Qui ne ruse pas ? L'ouvrier qui se garde bien de dévoiler ses idées à son patron ; le patron qui dérobe les siennes à son ouvrier ; l'afficheur de placards séditieux qui les colle de nuit sur les murs des édifices publics ; le distributeur de factums subversifs, qui prend bien soin qu'on ne l'aperçoive pas quand il les dépose dans les boîtes aux lettres. Et pourquoi dédaignerais-je l'usage de la ruse? Pourquoi laisserais-je connaître le fond de ma pensée à mon adversaire? Pourquoi me livrerais-je au premier venu? Où ai-je dit que je vivais dans une maison de verre? Je veux d'abord : vivre pour vivre. Je ne suis pas comptable au milieu autoritaire de mes gestes ou de mes pensées. Je ne campe pas dans ce milieu en ami. Je donne à la société capitaliste le moins possible de moi-même. Car je n'ai point demandé à naître, et en me mettant au monde, on a exercé à mon égard un acte d'autorité irréparable, qui exclut toute possibilité de contrat bilatéral.

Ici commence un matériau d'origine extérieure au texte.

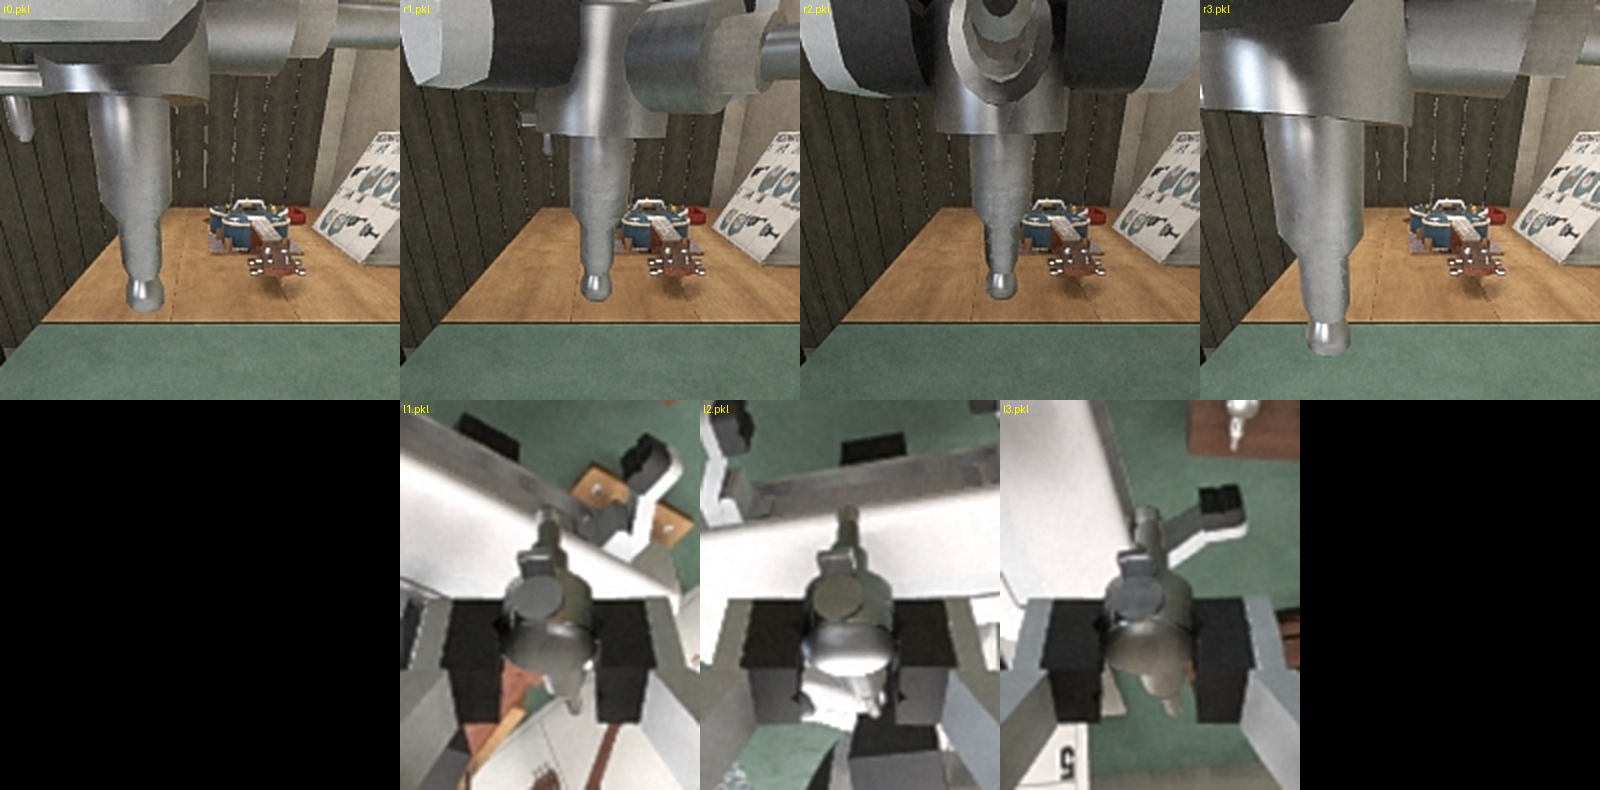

Et qu'est-ce que la société? J'ai déjà répondu à cette question et je me servirai des mêmes termes : « La société - disais-je - si je ne m'abuse, ce sont les usines, les prisons, les casernes, les habitations ouvrières, les taudis, les maisons de prostitution, les assommoirs, les tripots, les magasins de luxe. La société! Mais ce sont les élus, les électeurs, les juges, les gendarmes, les propriétaires, les exploiteurs, les exploités, tout ce qui peut vivre (sans produire ou créer) aux dépens d'autrui et tout ce qui laisse autrui (sans créer ou produire) vivre à ses dépens ».

Et je devrais des comptes à cette société-là? Je devrais me placer en état d'infériorité à son égard en m'interdisant l'emploi d'une des armes qui me permettent de résister le plus efficacement à ses empiètements sur ce que je suis et sur ce que j'ai? Et cela, au moment même où force nous est de reconnaître qu'elle a la vie plus dure que nous l'imaginions, cette bougresse de société mourante!

Mais, tout ceci exposé, pour l'individualiste anarchiste, la ruse comme tous les autres moyens de préservation individuelle, demeure un moyen de défense, non un procédé d'adaptation. La ruse lui permet de continuer à vivre au milieu de la société, non de s'y adapter. Je ne nie pas qu'il faille une volonté ferme pour user de ruse à l'égard du milieu archiste - lorsqu'il s'avère hostile et refuse tout arrangement - et pour refuser de s'y adapter. Mais si vous ne possédez pas la force de caractère nécessaire, le tempérament assez trempé pour résister à l'adaptation du milieu, vous n'êtes pas fait pour concevoir l'anarchisme comme une vie et une activité ; retournez à l’archisme que vous avez vomi : là est votre place.